Makers of Lysol warn against ingesting disinfectants

April 27, 2020

Following ill-advised, stream-of-consciousness comments made by President Donald Trump during a press conference last Thursday night, the makers of Lysol, as well as state officials nationwide, released repeated, urgent warnings on April 23 and April 24 about the dangers of ingesting disinfectants or cleaning products as a way to treat or prevent the novel coronavirus, The New York Times reported.

Specifically, with absolutely no support from medical experts, President Trump in a briefing on Thursday theorized about the possible medical benefits of introducing into the human body— either by injection or some other method— sunlight, ultraviolet light, or household disinfectants  to fight the coronavirus.

Among his comments: “… I see the disinfectant where it knocks it out in a minute — one minute —and is there a way we can do something like that by injection inside, or almost a cleaning? Because you see it gets in the lungs and it does a tremendous number on the lungs, so it would be interesting to check that ….”

The president also wondered aloud, “Supposing we hit the body with a tremendous — whether it’s ultraviolet or just very powerful light?  … Supposing you brought the light inside the body, either through the skin or some other way.”

Reckitt Benckiser, the British company that makes Lysol and Dettolwarned customers on April 24 against using disinfectants as treatments, saying that “due to recent speculation and social media activity,” it had been asked about the “internal administration” of disinfectants.

“As a global leader in health and hygiene products, we must be clear that under no circumstance should our disinfectant products be administered into the human body (through injection, ingestion or any other route),” Reckitt Benckiser said in a statement, advising people to use the products in line with guidelines.

Americans are using disinfectants very frequently—and often in large amounts—to kill germs at home, in their cars, and on packages they receive. As a result, accidents with household cleaning products appear to have sharply increased in recent weeks, according to doctors who monitor activity at poison call centers.

On April 20, the Centers for Disease Control and Prevention reported an alarming trend of growing calls to poison control centers, and a significant increase in accidental exposures to household cleaners and disinfectants, the Times reported.

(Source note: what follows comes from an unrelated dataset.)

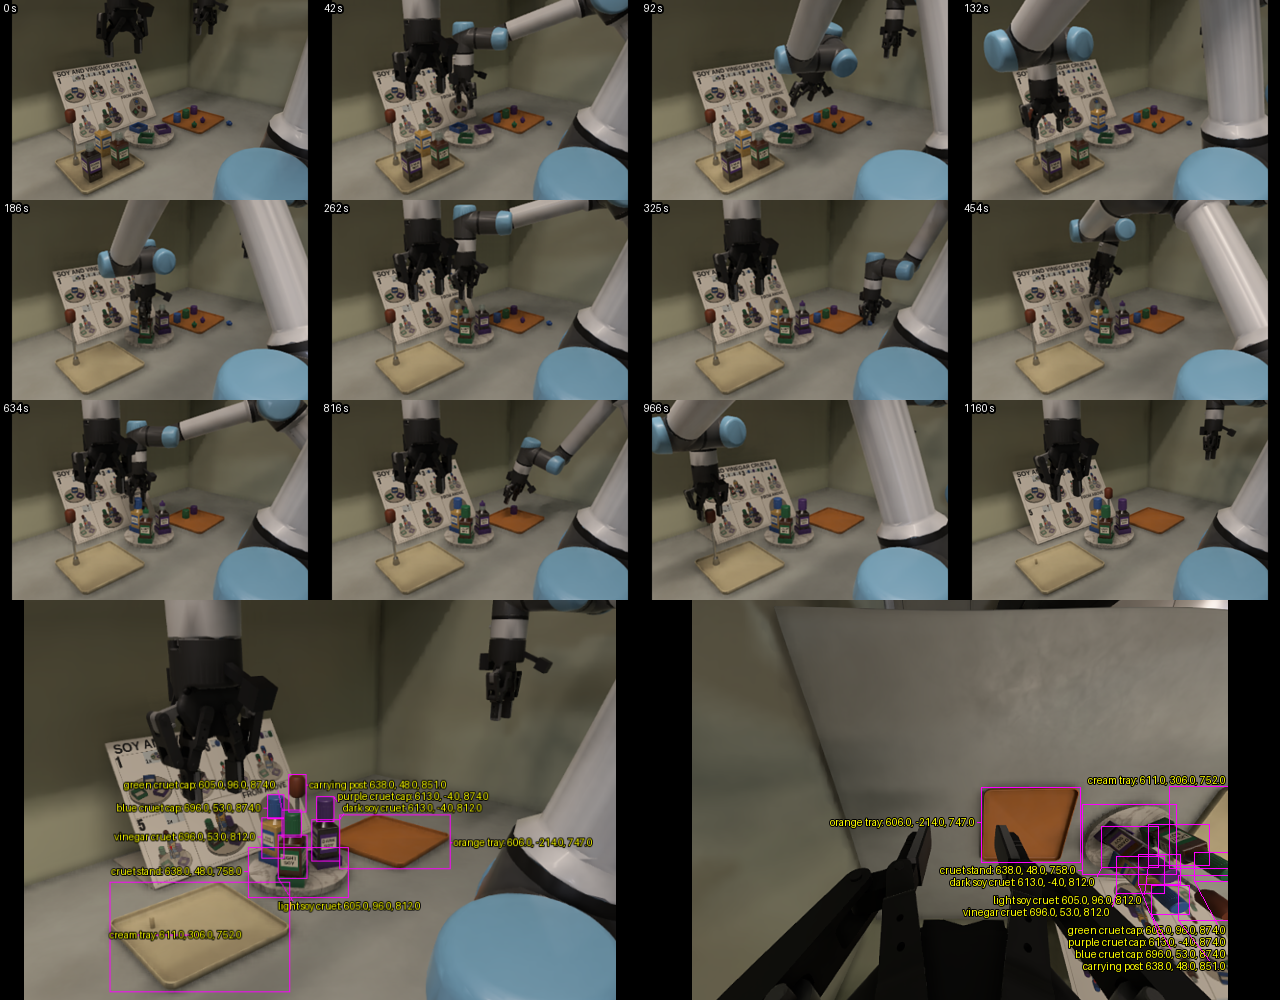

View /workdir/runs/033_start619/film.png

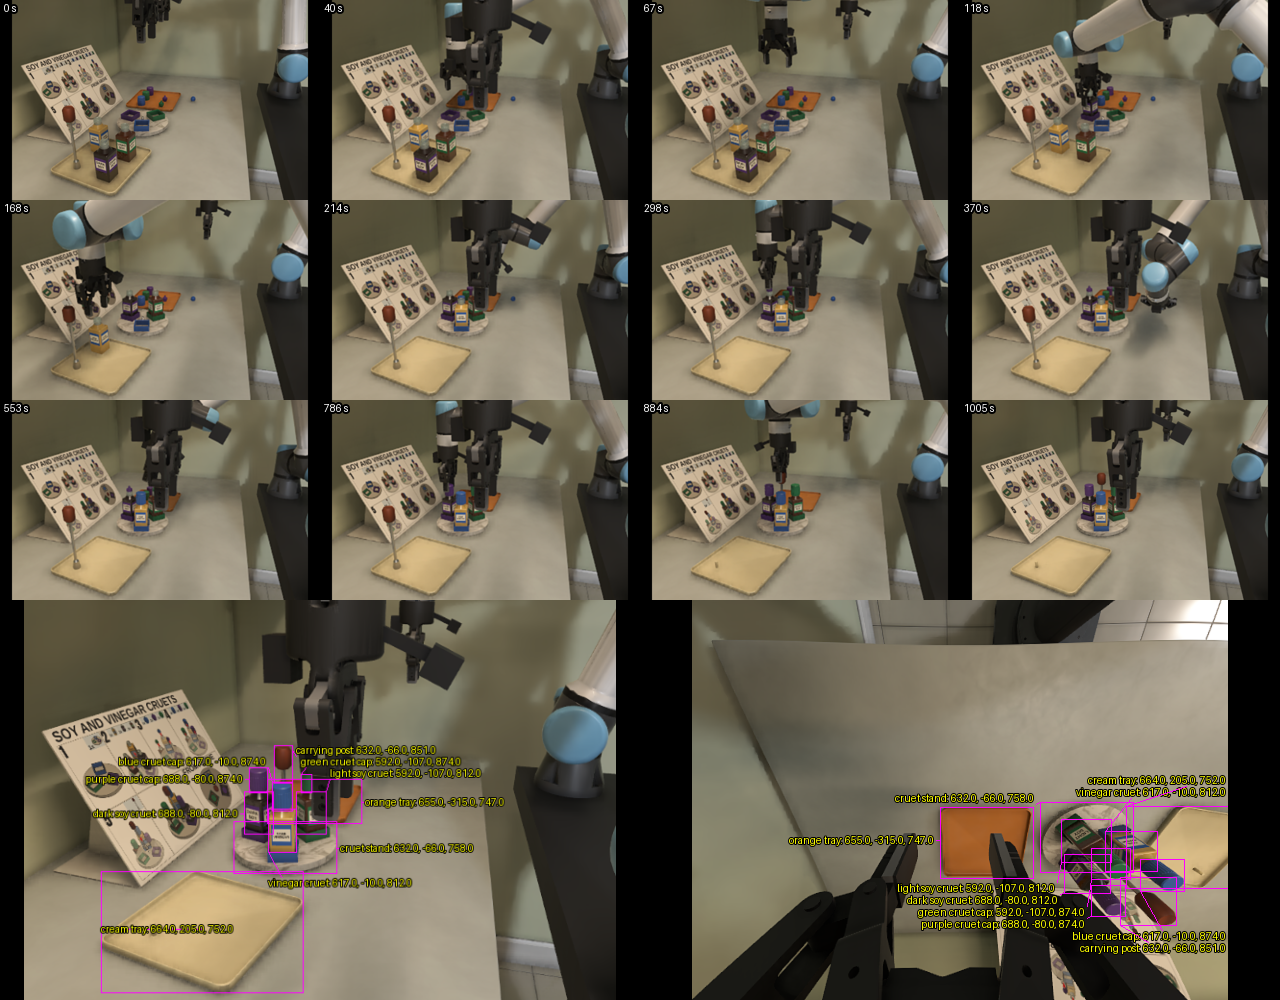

On Friday, the American Cleaning Institute, which represents companies in the cleaning products industry in the United States, echoed the warnings against the improper use of disinfectants. “Disinfectants are meant to kill germs or viruses on hard surfaces,” the organization said in a statement. “Under no circumstances should they ever be used on one’s skin, ingested or injected internally.”

Officials in Washington State, where researchers believe that hidden outbreaks were creeping through Seattle early this year, said Thursday night on Twitter that people should not consume laundry detergent capsules or “inject yourself with any kind of disinfectant.”

Just don’t make a bad situation worse,” the state’s emergency management authorities said.